On croirait voir un cosmonaute évoluer dans les fleurs des champs. Dans sa combinaison blanche, Patrick Cholet s’avance précautionneusement vers une trentaine de ruches posées sur l’un de ses terrains du village de Bonnétable (Sarthe). Si on l’observe bien, on remarque que jamais ses pieds ne viennent écraser les petites plantes – trèfle blanc, trèfle violet, carotte sauvage, phacélie… – qui ponctuent le tapis vert de la prairie. « J’ai enseigné à mes gamins ce que mon grand-père m’a appris : on ne marche pas sur une fleur qui va servir à l’abeille, qui va servir à l’oiseau, et qui finira par servir à l’humain », énonce-t-il.

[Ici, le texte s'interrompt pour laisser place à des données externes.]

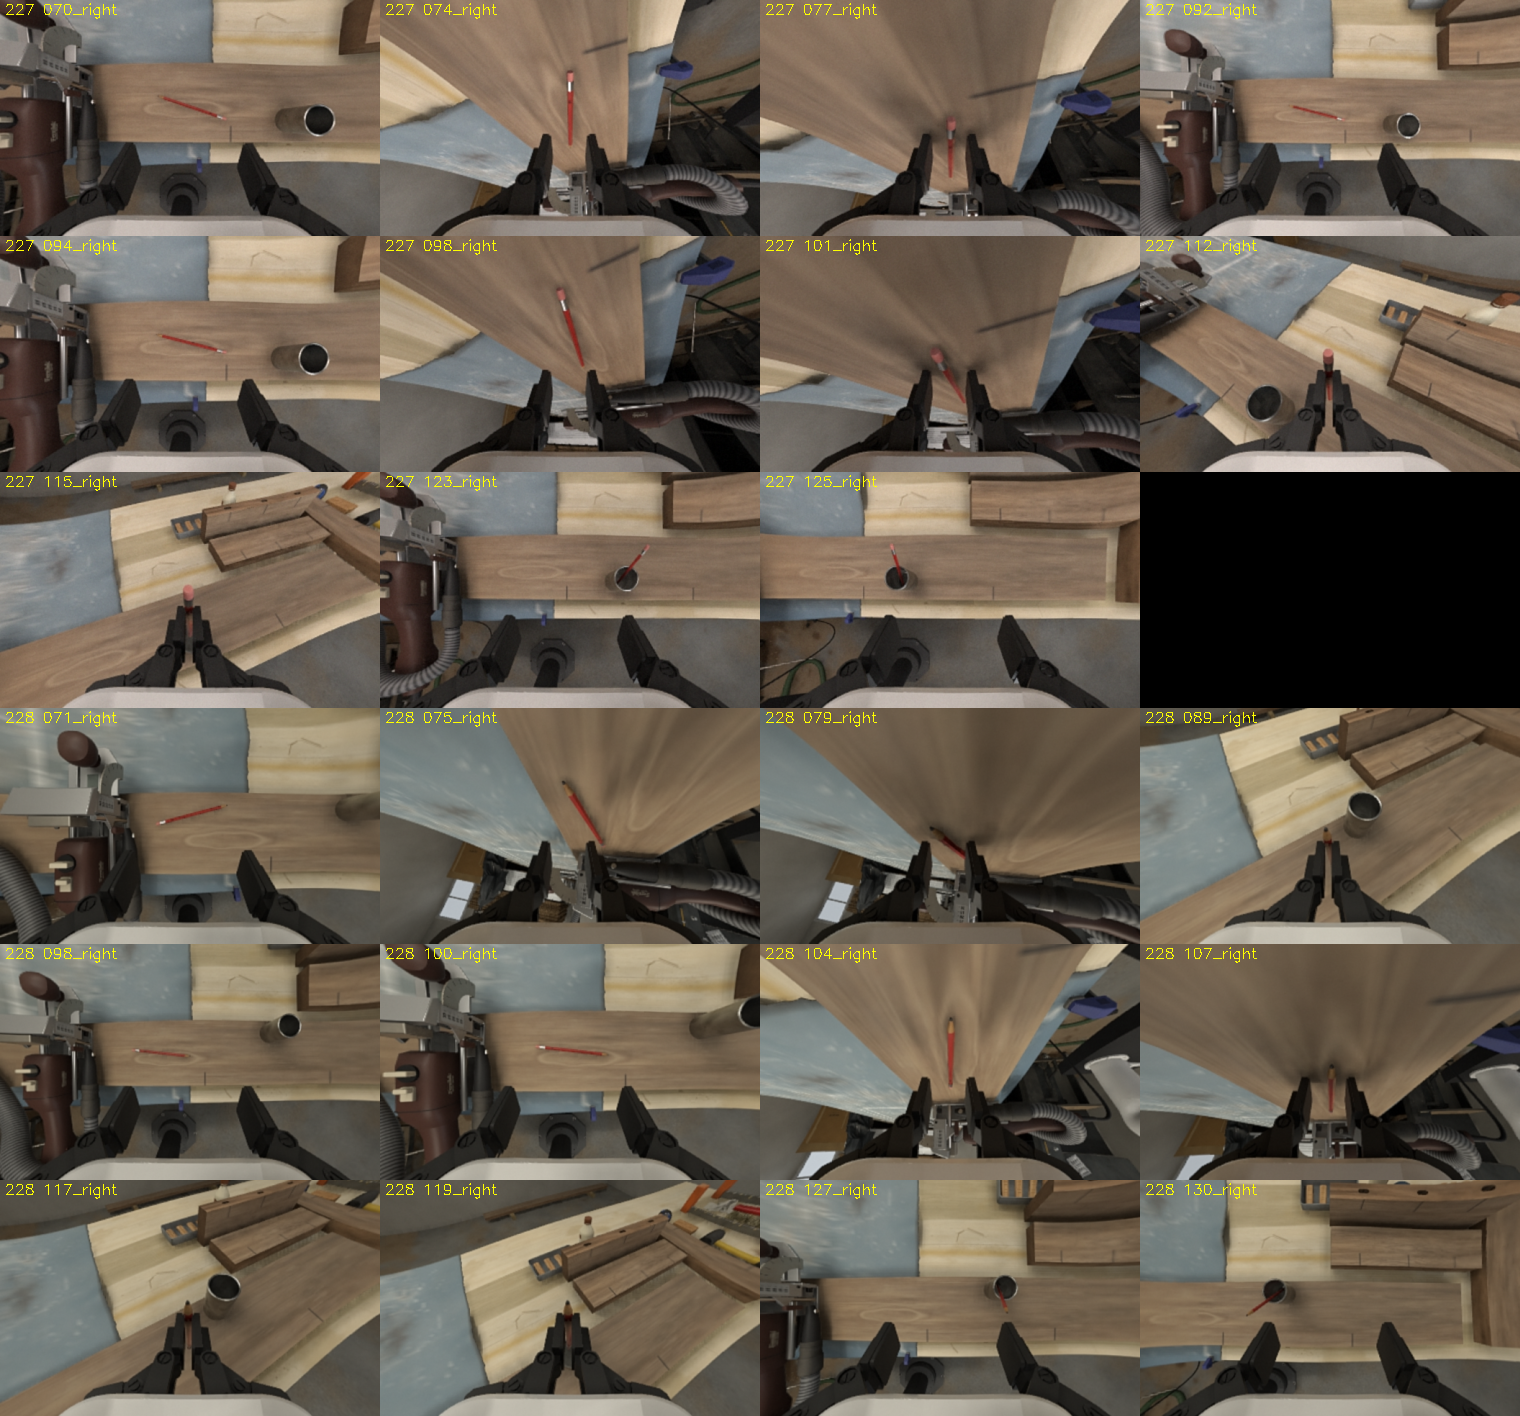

Ce carré de campagne, qu’il a acheté il y a un an et chouchoute depuis, dit beaucoup de son approche du métier d’apiculteur : un respect de la nature qui confine à la vénération, et prend le contre-pied des pratiques les plus courantes. « Les abeilles travaillent dur pour moi, alors j’essaie de leur faciliter la vie, glisse-t-il. Ça veut dire, évidemment, ne pas utiliser de pesticides qui déciment les essaims. Mais aussi réintroduire des espèces endémiques ou mal-aimées, comme le mûrier, qui ennuie les paysans parce qu’il s’étale et qu’il est plein d’épines, ou le lierre, dont personne ne veut mais qui va charger le miel en omégas 3, 6 et 9. »
Patrick Cholet a changé en art la transformation du nectar, devenant l’apiculteur attitré des chefs étoilés : David Bizet, Alain Passard, Arnaud Viel… Lorsqu’on écoute les mots passionnés de ce stakhanoviste de 59 ans, et qu’on le voit sortir des ruches avec des cadres chargés d’or, sous le bourdonnement continu des ouvrières en pyjama rayé, on a peine à penser qu’il était il y a encore dix ans directeur commercial d’un groupe pétrolier. « Je n’arrivais plus à me regarder dans la glace, se souvient-il. Je gagnais très bien ma vie, mais j’ai tout lâché pour vivre en accord avec mes principes. »
Les débuts des Cadres noirs percherons, son entreprise, sont très compliqués. Durant trois ans, Patrick et Véronique Cholet, son épouse qui gère toujours une grosse partie de l’activité, se tuent à la tâche pour une misère. « On était sur les marchés, et on ne vendait presque rien : on finissait la journée avec 50 balles en poche, confie-t-il. J’ai vu arriver le moment où il faudrait vendre la maison. »
Lui qui pensait que l’apiculture serait « un monde de Bisounours » découvre aussi les mauvaises pratiques de certains confrères. Dans une enquête publiée en mars 2023, la Commission européenne et l’Office européen de lutte antifraude indiquent que près de la moitié du miel importé en Europe est frelaté, le plus souvent par ajout de divers sirops de sucre pour faire du volume.